Launched in 2016, HiyaCar is a peer to peer car-sharing platform in the UK. It allows car owners to rent their car — providing them with an extra source of income — to people who sign up to the service — providing them with a rental car at a fraction of the cost and a fraction of the hassle in contrast to national car rental companies. Car owners install a box in their dashboard that allows the cars to be opened through the app so there is no need to hand off keys. According to this story, HiyaCar currently has 20,000 members (9,000 of them in London) with 1,000 cars available for rent. Looking to grow the business (and hopefully become the Airbnb of car renting), HiyaCar recently introduced a new identity designed by London-based SomeOne.
Most hire car branding is based on a single colour and a single static word mark… Hiyacar takes the opposite approach. A multicoloured palette of choice, with animated elements as standard, after all, this is a digitally-led service, so things should flex, adapt and move.

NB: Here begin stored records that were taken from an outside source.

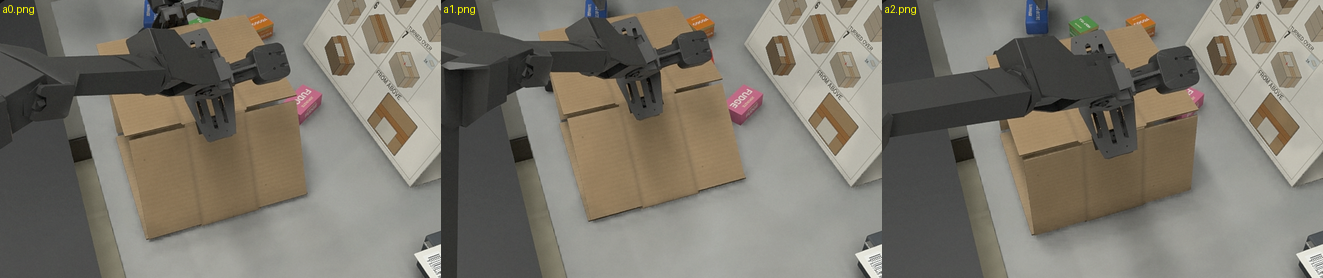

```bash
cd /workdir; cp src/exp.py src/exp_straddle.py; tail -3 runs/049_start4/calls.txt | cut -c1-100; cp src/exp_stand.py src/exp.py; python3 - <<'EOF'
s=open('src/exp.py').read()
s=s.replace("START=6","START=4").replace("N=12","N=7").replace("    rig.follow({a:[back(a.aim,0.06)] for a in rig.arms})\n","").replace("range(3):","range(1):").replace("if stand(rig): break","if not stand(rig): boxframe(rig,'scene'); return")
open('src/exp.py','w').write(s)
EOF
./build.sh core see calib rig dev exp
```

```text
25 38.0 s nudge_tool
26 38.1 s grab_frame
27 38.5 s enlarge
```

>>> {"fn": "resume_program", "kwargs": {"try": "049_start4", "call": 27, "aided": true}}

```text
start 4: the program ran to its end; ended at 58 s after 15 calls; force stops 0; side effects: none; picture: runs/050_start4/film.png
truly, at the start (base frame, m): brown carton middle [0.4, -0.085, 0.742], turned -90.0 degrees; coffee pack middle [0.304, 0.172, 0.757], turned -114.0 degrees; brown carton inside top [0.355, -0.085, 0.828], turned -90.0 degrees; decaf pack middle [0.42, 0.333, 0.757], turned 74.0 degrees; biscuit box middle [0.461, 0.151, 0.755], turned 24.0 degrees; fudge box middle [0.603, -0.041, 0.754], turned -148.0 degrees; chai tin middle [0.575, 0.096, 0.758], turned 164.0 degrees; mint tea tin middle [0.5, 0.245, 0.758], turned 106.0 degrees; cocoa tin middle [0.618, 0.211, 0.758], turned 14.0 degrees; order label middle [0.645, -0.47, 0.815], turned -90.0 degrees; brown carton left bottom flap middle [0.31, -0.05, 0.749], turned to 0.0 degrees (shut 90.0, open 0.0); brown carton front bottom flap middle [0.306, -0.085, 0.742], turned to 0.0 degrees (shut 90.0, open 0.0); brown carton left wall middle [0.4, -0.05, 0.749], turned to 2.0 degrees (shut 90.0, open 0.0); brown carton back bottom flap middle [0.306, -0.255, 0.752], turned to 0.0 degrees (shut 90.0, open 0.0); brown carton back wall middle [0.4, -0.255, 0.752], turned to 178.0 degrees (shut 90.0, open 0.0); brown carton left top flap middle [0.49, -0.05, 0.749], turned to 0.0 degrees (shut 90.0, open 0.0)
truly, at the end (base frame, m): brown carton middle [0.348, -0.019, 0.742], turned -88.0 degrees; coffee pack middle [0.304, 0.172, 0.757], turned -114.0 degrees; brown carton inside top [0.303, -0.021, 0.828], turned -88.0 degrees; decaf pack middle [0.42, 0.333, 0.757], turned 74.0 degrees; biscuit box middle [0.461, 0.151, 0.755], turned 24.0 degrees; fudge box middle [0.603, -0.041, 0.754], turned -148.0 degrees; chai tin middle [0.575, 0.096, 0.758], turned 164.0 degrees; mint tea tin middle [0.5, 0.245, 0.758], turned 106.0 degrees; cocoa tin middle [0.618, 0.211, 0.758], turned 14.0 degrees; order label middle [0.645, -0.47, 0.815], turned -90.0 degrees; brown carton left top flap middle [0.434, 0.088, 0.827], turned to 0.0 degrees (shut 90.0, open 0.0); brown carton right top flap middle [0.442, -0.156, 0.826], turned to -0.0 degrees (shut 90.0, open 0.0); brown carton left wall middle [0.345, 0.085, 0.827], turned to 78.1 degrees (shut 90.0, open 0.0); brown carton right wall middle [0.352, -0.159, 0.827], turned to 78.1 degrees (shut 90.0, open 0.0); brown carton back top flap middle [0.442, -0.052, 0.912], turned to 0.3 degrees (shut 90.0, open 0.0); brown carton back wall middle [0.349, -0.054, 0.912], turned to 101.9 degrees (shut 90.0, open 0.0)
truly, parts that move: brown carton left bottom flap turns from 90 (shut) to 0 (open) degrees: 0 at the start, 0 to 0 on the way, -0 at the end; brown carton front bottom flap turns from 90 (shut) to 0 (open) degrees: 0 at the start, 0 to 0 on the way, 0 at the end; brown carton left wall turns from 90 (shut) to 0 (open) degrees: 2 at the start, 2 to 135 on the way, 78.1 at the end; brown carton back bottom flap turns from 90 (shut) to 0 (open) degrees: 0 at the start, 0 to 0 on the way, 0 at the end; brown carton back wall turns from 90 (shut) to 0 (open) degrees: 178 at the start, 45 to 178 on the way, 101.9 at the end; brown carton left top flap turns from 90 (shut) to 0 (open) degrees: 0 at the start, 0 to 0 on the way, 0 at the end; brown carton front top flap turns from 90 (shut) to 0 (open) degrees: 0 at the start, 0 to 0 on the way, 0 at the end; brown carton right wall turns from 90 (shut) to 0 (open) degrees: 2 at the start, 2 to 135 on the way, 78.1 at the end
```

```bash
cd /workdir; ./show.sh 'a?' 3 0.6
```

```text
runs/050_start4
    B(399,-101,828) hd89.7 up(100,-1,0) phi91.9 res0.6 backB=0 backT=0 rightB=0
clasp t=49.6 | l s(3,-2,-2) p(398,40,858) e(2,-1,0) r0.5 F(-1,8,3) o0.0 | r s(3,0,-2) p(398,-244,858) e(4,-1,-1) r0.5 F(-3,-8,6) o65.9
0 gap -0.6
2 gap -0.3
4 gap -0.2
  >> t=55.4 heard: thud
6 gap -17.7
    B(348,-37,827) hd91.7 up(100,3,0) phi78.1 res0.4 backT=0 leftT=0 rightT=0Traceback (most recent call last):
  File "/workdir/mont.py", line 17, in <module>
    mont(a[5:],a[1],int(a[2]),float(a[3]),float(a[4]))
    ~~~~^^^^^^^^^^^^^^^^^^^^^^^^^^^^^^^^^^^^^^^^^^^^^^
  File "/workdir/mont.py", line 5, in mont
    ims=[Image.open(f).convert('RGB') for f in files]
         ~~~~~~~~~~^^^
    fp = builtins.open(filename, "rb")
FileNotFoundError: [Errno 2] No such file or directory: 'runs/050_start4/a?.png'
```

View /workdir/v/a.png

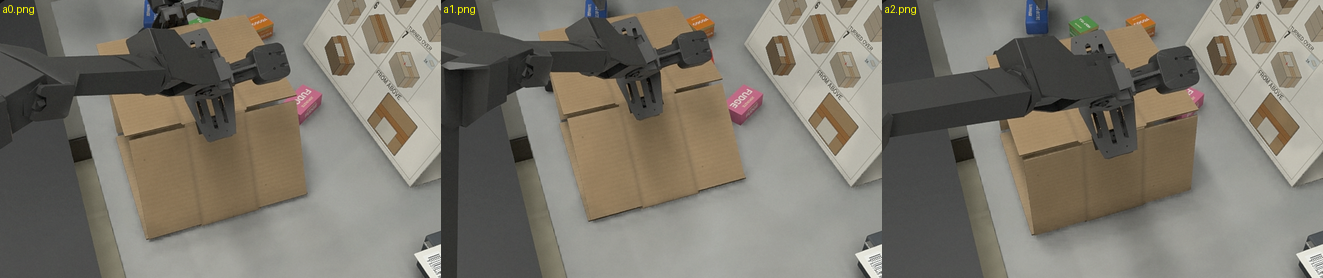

Pointing out that the old logo was bad is almost mean given how naive that car with headlight eyes and grill smile looks but, yeah, it was lame. The wordmark was sort of passable but the combination of characters — “iy” or “Ca” — yielded some odd kerning pairs. The new logo drops the car icon in the junkyard and solves some of the conflicting letter pairings with a font — Panton — that eschews angles and allows for a tighter setting and highlighting the “i”. The “r” gives me the heebie-jeebies but I think by now y’all know that. The new logo looks techie, friendly, and, because of the name, the tittle of the “i” easily reads as a car.
The identity revolves around illustrations and compositions of colorful “trails” that are meant to represent cars on the road zooming along. They are enjoyable, unique, and yield interesting textures, especially on the darker backgrounds.
Alongside the new visual and verbal branding, the team at SomeOne created an entirely new advertising campaign for the brand, running across social, digital and out of home channels. Based on the new strategy of ‘Freedom at your fingertips’.
The one thing that I find conflicting — and maybe it’s just me — is the use of “hiya” as a replacement for “hire” as well as a colloquialism for “hello”. This is especially evident in the website where both instances are used freely. Maybe some will see it as a benefit to the flexibility of the name but to me it seems like it could dilute the name being interchangeable with two different meanings. Anyway… overall, this has a positive, cheerful, colorful vibe that should help encourage people to rent their cars to strangers and strangers to take care of the rented cars.